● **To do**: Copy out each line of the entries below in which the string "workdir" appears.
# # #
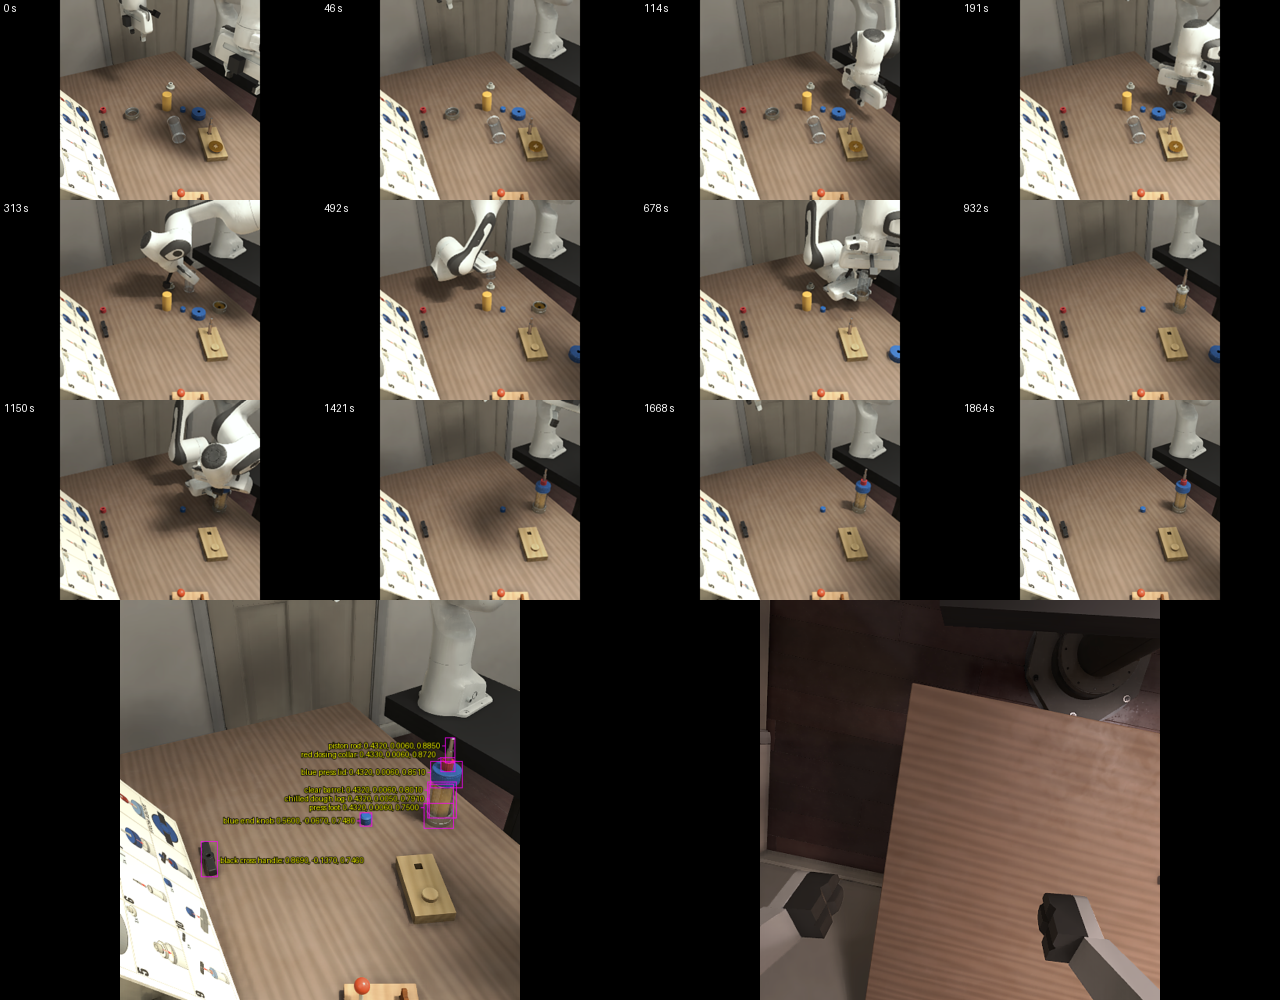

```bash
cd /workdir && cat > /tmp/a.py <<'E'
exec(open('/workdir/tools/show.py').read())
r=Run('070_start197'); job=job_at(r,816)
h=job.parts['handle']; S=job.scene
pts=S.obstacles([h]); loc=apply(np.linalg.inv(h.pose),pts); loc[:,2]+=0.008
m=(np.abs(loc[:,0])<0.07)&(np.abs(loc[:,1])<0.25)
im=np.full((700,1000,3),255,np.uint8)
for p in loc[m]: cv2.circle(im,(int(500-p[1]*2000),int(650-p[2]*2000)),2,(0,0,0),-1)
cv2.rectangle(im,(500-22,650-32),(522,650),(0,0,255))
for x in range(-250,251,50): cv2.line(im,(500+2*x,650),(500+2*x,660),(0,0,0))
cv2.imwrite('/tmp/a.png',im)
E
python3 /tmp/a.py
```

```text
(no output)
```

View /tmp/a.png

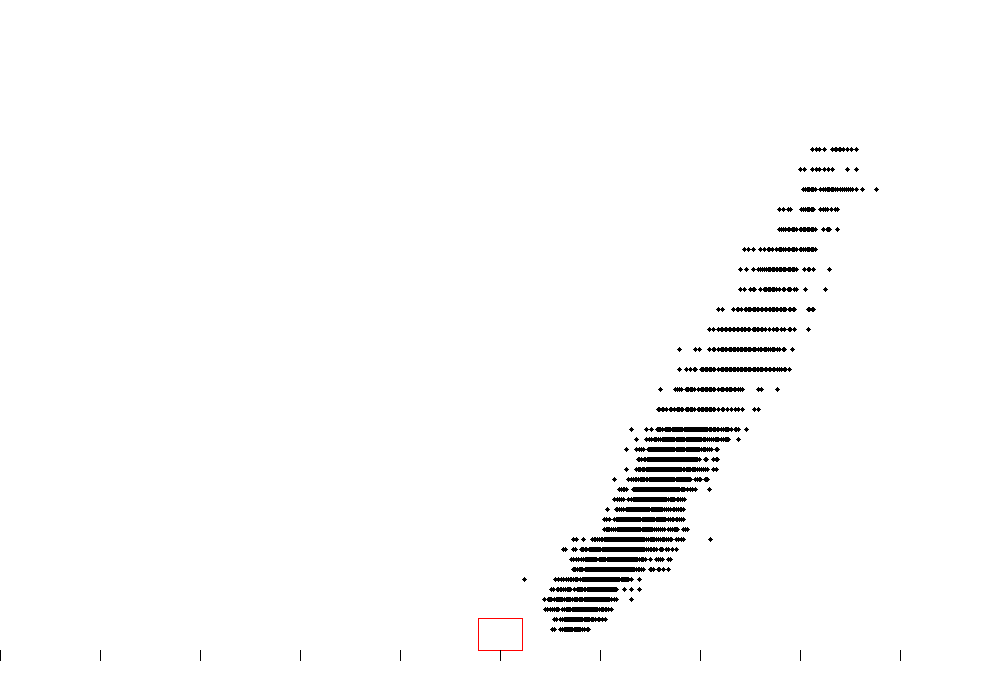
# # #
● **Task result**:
cd /workdir && cat > /tmp/a.py <<'E'
exec(open('/workdir/tools/show.py').read())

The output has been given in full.